Menurutnya pembatalan sertifikat bukan kompetensi dan kewenangan dari Pengadilan Negeri. Melainkan Pengadilan Tata Usaha Negara.
“Tapi karena keputusan Majelis tadi menolak, ya kami akan ikuti sidang. Masalah langkah hukum selanjutnya, kita lihat setelah ada putusan dari majelis hakim,” katanya.
Sementara itu, kuasa hukum penggugat Ketut Suartana optimistis dapat memenangkan perkara tersebut. Ia mengaku sudah memiliki sejumlah bukti dokumen yang akan diajukan dalam persidangan.

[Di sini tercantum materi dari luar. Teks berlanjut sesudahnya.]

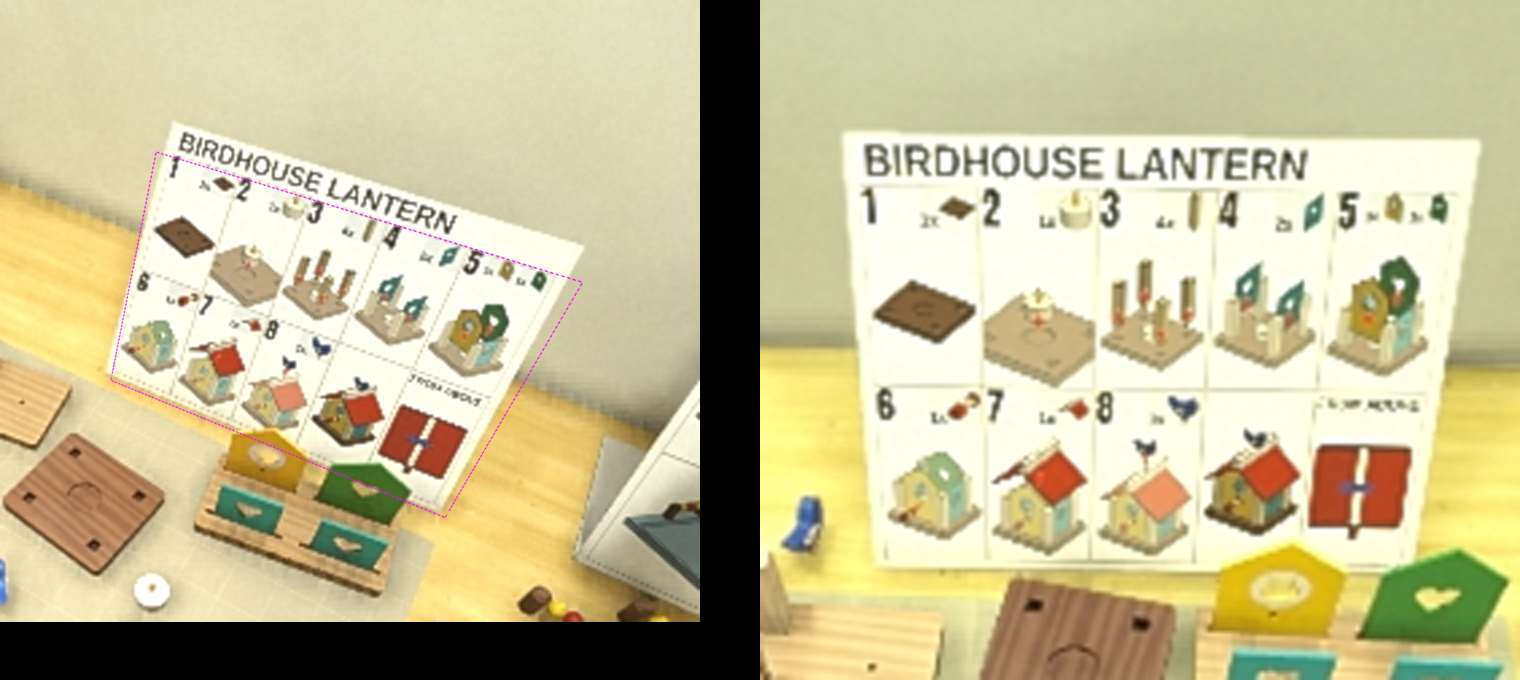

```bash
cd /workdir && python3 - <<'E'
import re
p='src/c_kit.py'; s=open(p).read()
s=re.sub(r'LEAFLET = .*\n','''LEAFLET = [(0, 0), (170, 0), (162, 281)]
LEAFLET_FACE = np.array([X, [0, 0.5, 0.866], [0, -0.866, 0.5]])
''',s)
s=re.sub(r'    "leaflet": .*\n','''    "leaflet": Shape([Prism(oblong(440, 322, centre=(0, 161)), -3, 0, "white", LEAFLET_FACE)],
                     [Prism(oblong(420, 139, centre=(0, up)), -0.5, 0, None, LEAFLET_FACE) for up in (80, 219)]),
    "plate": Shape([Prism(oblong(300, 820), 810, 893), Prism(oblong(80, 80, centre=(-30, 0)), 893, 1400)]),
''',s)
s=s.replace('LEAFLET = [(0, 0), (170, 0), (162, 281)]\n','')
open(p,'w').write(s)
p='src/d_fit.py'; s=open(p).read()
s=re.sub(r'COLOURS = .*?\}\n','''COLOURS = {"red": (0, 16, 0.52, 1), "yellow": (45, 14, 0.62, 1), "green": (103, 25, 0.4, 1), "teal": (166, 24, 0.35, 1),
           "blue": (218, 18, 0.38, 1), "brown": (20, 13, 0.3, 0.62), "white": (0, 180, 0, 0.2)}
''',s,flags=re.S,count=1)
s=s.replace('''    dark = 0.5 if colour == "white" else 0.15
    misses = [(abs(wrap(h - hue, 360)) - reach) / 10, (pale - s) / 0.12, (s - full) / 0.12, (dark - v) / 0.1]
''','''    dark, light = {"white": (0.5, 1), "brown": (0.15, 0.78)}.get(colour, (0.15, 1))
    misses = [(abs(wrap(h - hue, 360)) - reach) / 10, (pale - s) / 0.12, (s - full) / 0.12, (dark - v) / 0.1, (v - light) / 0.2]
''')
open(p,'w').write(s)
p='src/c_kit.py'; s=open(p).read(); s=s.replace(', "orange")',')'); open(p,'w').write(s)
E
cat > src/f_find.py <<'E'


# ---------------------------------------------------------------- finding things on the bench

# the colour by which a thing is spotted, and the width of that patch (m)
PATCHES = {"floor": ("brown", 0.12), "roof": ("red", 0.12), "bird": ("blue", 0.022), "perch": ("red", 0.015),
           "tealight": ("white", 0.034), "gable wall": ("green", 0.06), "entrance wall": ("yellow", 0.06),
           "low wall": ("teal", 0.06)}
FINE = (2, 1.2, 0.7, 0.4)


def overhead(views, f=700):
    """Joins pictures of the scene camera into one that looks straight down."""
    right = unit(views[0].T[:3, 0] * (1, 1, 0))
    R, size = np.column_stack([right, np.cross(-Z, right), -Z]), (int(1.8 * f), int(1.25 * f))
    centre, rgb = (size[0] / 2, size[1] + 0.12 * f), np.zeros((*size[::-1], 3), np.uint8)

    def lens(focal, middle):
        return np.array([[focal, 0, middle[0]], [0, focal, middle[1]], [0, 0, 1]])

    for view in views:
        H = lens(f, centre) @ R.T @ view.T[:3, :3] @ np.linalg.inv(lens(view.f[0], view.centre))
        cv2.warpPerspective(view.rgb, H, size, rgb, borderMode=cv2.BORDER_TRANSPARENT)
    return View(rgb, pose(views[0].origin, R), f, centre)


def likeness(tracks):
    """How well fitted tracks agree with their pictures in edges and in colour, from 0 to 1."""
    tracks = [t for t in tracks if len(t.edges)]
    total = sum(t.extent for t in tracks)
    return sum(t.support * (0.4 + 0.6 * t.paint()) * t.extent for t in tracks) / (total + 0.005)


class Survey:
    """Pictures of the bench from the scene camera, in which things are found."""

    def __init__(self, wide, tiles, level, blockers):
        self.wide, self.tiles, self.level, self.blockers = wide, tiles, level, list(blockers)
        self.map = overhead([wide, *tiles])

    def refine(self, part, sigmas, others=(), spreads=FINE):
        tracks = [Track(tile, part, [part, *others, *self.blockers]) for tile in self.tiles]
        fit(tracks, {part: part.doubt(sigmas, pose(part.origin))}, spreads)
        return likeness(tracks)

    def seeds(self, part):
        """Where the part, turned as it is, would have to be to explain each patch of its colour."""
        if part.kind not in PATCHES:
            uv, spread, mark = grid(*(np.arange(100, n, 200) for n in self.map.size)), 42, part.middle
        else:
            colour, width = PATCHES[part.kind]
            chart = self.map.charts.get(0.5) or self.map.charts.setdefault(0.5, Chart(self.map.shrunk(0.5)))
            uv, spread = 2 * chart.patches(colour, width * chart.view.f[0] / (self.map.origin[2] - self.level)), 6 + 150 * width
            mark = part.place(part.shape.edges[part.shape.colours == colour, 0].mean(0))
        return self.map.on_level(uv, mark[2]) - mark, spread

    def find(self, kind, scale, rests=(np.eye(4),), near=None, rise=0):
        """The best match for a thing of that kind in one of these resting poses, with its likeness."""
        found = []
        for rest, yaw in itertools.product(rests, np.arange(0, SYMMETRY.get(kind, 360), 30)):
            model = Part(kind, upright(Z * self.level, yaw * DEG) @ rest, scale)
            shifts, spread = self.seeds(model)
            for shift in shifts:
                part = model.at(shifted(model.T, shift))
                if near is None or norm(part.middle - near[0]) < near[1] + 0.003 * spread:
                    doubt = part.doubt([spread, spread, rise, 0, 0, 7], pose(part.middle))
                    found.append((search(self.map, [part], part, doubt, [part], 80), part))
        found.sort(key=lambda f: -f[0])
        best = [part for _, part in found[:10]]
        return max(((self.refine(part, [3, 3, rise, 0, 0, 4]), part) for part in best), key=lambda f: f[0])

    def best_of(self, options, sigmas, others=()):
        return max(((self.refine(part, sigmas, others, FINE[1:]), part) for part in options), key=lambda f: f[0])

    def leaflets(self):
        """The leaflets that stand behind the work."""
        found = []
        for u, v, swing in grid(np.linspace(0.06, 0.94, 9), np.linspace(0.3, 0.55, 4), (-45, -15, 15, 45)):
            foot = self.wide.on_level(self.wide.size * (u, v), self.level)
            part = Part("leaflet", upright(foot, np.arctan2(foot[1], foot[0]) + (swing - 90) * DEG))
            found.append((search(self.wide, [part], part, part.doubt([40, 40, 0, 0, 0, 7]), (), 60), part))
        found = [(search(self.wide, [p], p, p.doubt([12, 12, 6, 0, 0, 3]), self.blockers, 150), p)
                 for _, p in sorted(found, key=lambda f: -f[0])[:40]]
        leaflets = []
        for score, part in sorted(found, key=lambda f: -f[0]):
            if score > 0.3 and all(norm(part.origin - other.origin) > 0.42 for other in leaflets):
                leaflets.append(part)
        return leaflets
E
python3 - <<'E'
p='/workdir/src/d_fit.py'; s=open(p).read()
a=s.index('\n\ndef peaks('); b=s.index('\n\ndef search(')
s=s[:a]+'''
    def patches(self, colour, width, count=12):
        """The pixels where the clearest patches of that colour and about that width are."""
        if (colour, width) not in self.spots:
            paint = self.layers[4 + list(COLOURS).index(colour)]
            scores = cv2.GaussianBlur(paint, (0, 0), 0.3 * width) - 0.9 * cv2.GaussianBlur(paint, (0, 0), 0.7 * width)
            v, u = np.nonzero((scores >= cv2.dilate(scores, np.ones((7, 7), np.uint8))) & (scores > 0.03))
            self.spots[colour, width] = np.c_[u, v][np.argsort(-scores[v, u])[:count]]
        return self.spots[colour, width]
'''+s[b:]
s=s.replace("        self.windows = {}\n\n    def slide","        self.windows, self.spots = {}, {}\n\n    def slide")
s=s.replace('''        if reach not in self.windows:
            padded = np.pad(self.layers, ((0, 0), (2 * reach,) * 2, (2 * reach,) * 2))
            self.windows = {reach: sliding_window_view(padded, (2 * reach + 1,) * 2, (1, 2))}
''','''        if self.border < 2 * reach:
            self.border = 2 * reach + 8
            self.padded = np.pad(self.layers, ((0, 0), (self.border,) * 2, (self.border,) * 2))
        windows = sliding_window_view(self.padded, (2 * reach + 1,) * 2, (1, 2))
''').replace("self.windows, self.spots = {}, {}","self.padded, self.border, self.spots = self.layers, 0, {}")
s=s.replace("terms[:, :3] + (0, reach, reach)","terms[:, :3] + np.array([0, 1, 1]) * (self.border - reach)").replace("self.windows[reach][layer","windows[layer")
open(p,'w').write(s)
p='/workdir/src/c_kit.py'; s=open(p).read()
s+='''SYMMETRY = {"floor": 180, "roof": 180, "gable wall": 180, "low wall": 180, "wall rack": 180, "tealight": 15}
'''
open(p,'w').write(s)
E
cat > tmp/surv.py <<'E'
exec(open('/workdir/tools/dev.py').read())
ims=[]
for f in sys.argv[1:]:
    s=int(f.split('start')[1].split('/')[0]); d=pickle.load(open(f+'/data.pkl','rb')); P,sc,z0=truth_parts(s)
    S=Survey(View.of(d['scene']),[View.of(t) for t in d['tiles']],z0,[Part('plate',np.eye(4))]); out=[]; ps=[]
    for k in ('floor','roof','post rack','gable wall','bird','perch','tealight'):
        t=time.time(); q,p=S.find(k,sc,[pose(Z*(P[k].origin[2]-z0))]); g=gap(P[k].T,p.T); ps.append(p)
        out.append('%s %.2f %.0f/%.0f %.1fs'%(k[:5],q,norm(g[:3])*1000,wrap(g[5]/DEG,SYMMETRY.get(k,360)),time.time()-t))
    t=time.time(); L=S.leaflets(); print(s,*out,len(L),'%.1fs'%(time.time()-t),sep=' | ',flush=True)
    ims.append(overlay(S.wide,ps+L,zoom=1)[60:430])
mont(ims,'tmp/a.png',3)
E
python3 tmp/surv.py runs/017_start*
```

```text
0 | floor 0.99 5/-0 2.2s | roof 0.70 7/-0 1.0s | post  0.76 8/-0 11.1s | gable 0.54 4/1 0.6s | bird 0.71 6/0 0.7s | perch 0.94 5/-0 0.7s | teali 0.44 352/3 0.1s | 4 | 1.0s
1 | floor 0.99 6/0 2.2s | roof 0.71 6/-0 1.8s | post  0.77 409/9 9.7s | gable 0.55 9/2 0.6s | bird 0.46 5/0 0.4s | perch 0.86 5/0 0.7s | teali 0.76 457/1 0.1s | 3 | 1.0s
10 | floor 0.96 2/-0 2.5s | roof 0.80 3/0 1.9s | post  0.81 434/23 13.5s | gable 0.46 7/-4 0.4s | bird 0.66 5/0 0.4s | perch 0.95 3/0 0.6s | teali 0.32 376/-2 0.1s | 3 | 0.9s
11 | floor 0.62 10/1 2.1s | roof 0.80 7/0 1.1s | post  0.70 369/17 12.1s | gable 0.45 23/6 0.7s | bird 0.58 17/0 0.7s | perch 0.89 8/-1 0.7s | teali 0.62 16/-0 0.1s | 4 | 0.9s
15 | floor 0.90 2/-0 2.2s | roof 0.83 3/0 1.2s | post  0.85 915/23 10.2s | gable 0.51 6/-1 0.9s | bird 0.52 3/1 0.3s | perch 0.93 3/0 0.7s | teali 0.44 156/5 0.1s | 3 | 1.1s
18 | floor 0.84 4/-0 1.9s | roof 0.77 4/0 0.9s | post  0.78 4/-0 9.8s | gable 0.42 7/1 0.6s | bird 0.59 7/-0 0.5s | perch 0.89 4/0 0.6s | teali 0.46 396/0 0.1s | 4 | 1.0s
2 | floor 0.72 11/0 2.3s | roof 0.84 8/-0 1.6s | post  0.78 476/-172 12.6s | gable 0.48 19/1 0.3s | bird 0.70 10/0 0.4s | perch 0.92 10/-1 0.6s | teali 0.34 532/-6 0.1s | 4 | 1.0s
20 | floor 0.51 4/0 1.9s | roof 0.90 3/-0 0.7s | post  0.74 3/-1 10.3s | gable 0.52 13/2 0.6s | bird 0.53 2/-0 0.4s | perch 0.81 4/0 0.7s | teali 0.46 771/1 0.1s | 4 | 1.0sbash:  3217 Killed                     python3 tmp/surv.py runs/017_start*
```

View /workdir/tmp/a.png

Selain itu pihaknya juga akan menghadirkan sejumlah saksi yang selama ini tinggal di atas lahan tersebut.
“Kalau bukti fisik berupa sertifikat kami tidak punya. Tapi kami akan ajukan enam orang saksi hidup yang pernah tinggal di tanah itu,
yang merabas tanah itu yang menunjukkan bahwa tanah itu memang milik Desa adat. Jadi lengkap bukti kita,” kata Suartana.
Asal tahu saja, sengketa lahan adat itu telah berlangsung bergulir sejak 2017 lalu. Lahan dengan status pelaba pura desa seluas 13 are,
ternyata disertifikatkan oleh Wayan Angker. Krama pun meradang dan meminta agar lahan itu dikembalikan pada adat sesuai dengan peruntukannya.
Proses mediasi sudah beberapa kali dilakukan, namun mentok. Wayan Angker tetap menyatakan lahan tersebut sebagai miliknya.
Angker justru menawarkan tukar guling dengan lahan miliknya yang ada di Desa Tegallinggah. Krama menolak mengingat lahan yang kini menjadi objek sengketa, digunakan untuk kegiatan melasti.
Desa adat melalui kuasa hukumnya kemudian mengajukan gugatan perdata ke Pengadilan Negeri Singaraja.